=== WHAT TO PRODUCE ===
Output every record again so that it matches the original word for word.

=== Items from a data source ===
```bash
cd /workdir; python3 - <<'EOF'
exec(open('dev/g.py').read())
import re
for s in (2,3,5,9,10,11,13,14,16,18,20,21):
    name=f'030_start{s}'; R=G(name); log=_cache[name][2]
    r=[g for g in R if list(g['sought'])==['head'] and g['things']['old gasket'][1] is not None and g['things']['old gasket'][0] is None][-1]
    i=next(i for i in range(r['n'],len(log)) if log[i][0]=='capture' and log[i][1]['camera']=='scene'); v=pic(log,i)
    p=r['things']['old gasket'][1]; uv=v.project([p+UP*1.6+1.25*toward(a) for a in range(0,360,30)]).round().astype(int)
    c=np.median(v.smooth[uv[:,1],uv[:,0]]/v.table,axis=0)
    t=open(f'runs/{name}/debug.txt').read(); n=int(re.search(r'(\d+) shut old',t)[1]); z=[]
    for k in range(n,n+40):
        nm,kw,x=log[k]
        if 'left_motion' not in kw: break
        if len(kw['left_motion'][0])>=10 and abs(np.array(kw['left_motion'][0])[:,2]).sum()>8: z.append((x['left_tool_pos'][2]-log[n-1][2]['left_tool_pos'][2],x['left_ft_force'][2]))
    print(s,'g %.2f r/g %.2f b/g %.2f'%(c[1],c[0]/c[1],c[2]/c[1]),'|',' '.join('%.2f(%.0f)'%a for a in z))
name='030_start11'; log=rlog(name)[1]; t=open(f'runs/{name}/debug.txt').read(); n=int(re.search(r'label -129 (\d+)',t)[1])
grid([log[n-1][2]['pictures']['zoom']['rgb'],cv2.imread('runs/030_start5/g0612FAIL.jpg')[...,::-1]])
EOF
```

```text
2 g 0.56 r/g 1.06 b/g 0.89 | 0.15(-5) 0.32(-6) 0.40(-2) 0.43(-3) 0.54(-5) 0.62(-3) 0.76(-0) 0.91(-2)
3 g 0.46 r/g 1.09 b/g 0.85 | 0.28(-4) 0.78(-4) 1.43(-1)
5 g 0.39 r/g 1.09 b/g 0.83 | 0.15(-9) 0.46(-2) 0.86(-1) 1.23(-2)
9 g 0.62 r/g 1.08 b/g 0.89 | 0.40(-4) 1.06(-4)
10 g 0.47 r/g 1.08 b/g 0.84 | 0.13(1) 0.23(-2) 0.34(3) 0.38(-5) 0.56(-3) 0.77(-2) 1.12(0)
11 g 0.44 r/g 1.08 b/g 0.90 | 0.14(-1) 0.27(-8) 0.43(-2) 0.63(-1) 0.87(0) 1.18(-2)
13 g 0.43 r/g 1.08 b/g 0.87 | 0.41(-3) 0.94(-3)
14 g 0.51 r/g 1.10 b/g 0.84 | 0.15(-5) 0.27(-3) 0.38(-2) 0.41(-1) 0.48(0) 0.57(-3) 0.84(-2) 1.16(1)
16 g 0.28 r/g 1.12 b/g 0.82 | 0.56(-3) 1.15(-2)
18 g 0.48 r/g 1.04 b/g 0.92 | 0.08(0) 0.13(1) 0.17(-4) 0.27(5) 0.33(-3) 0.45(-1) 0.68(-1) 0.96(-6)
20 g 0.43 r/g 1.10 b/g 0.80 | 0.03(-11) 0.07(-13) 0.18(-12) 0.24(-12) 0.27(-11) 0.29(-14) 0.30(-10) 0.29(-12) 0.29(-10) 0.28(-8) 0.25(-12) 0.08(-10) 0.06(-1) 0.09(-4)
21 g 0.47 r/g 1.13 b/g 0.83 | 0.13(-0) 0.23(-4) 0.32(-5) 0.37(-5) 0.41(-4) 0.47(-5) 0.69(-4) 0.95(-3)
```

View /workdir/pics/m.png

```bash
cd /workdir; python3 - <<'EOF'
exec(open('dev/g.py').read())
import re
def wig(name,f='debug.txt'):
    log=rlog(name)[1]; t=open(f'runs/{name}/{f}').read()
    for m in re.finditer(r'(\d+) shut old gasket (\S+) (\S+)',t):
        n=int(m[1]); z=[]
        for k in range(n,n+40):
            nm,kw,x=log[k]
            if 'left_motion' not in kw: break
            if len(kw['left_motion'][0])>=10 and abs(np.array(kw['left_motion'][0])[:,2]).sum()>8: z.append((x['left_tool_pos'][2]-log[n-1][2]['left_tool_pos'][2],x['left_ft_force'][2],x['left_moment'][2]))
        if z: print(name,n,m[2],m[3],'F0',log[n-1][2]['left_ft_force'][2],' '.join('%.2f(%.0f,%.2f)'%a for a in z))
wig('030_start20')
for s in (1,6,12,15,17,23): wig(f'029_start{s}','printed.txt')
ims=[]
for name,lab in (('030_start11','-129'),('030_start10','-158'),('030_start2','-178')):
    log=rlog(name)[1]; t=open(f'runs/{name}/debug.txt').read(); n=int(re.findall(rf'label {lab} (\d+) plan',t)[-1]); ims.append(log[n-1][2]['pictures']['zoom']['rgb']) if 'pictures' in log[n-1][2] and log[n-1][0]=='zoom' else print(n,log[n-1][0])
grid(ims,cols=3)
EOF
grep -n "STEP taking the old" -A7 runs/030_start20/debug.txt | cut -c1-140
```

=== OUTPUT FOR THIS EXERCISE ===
```bash
cd /workdir; python3 - <<'EOF'
exec(open('dev/g.py').read())
import re
for s in (2,3,5,9,10,11,13,14,16,18,20,21):
    name=f'030_start{s}'; R=G(name); log=_cache[name][2]
    r=[g for g in R if list(g['sought'])==['head'] and g['things']['old gasket'][1] is not None and g['things']['old gasket'][0] is None][-1]
    i=next(i for i in range(r['n'],len(log)) if log[i][0]=='capture' and log[i][1]['camera']=='scene'); v=pic(log,i)
    p=r['things']['old gasket'][1]; uv=v.project([p+UP*1.6+1.25*toward(a) for a in range(0,360,30)]).round().astype(int)
    c=np.median(v.smooth[uv[:,1],uv[:,0]]/v.table,axis=0)
    t=open(f'runs/{name}/debug.txt').read(); n=int(re.search(r'(\d+) shut old',t)[1]); z=[]
    for k in range(n,n+40):
        nm,kw,x=log[k]
        if 'left_motion' not in kw: break
        if len(kw['left_motion'][0])>=10 and abs(np.array(kw['left_motion'][0])[:,2]).sum()>8: z.append((x['left_tool_pos'][2]-log[n-1][2]['left_tool_pos'][2],x['left_ft_force'][2]))
    print(s,'g %.2f r/g %.2f b/g %.2f'%(c[1],c[0]/c[1],c[2]/c[1]),'|',' '.join('%.2f(%.0f)'%a for a in z))
name='030_start11'; log=rlog(name)[1]; t=open(f'runs/{name}/debug.txt').read(); n=int(re.search(r'label -129 (\d+)',t)[1])
grid([log[n-1][2]['pictures']['zoom']['rgb'],cv2.imread('runs/030_start5/g0612FAIL.jpg')[...,::-1]])
EOF
```

```text
2 g 0.56 r/g 1.06 b/g 0.89 | 0.15(-5) 0.32(-6) 0.40(-2) 0.43(-3) 0.54(-5) 0.62(-3) 0.76(-0) 0.91(-2)
3 g 0.46 r/g 1.09 b/g 0.85 | 0.28(-4) 0.78(-4) 1.43(-1)
5 g 0.39 r/g 1.09 b/g 0.83 | 0.15(-9) 0.46(-2) 0.86(-1) 1.23(-2)
9 g 0.62 r/g 1.08 b/g 0.89 | 0.40(-4) 1.06(-4)
10 g 0.47 r/g 1.08 b/g 0.84 | 0.13(1) 0.23(-2) 0.34(3) 0.38(-5) 0.56(-3) 0.77(-2) 1.12(0)
11 g 0.44 r/g 1.08 b/g 0.90 | 0.14(-1) 0.27(-8) 0.43(-2) 0.63(-1) 0.87(0) 1.18(-2)
13 g 0.43 r/g 1.08 b/g 0.87 | 0.41(-3) 0.94(-3)
14 g 0.51 r/g 1.10 b/g 0.84 | 0.15(-5) 0.27(-3) 0.38(-2) 0.41(-1) 0.48(0) 0.57(-3) 0.84(-2) 1.16(1)
16 g 0.28 r/g 1.12 b/g 0.82 | 0.56(-3) 1.15(-2)
18 g 0.48 r/g 1.04 b/g 0.92 | 0.08(0) 0.13(1) 0.17(-4) 0.27(5) 0.33(-3) 0.45(-1) 0.68(-1) 0.96(-6)
20 g 0.43 r/g 1.10 b/g 0.80 | 0.03(-11) 0.07(-13) 0.18(-12) 0.24(-12) 0.27(-11) 0.29(-14) 0.30(-10) 0.29(-12) 0.29(-10) 0.28(-8) 0.25(-12) 0.08(-10) 0.06(-1) 0.09(-4)
21 g 0.47 r/g 1.13 b/g 0.83 | 0.13(-0) 0.23(-4) 0.32(-5) 0.37(-5) 0.41(-4) 0.47(-5) 0.69(-4) 0.95(-3)
```

View /workdir/pics/m.png

```bash
cd /workdir; python3 - <<'EOF'
exec(open('dev/g.py').read())
import re
def wig(name,f='debug.txt'):
    log=rlog(name)[1]; t=open(f'runs/{name}/{f}').read()
    for m in re.finditer(r'(\d+) shut old gasket (\S+) (\S+)',t):
        n=int(m[1]); z=[]
        for k in range(n,n+40):
            nm,kw,x=log[k]
            if 'left_motion' not in kw: break
            if len(kw['left_motion'][0])>=10 and abs(np.array(kw['left_motion'][0])[:,2]).sum()>8: z.append((x['left_tool_pos'][2]-log[n-1][2]['left_tool_pos'][2],x['left_ft_force'][2],x['left_moment'][2]))
        if z: print(name,n,m[2],m[3],'F0',log[n-1][2]['left_ft_force'][2],' '.join('%.2f(%.0f,%.2f)'%a for a in z))
wig('030_start20')
for s in (1,6,12,15,17,23): wig(f'029_start{s}','printed.txt')
ims=[]
for name,lab in (('030_start11','-129'),('030_start10','-158'),('030_start2','-178')):
    log=rlog(name)[1]; t=open(f'runs/{name}/debug.txt').read(); n=int(re.findall(rf'label {lab} (\d+) plan',t)[-1]); ims.append(log[n-1][2]['pictures']['zoom']['rgb']) if 'pictures' in log[n-1][2] and log[n-1][0]=='zoom' else print(n,log[n-1][0])
grid(ims,cols=3)
EOF
grep -n "STEP taking the old" -A7 runs/030_start20/debug.txt | cut -c1-140
```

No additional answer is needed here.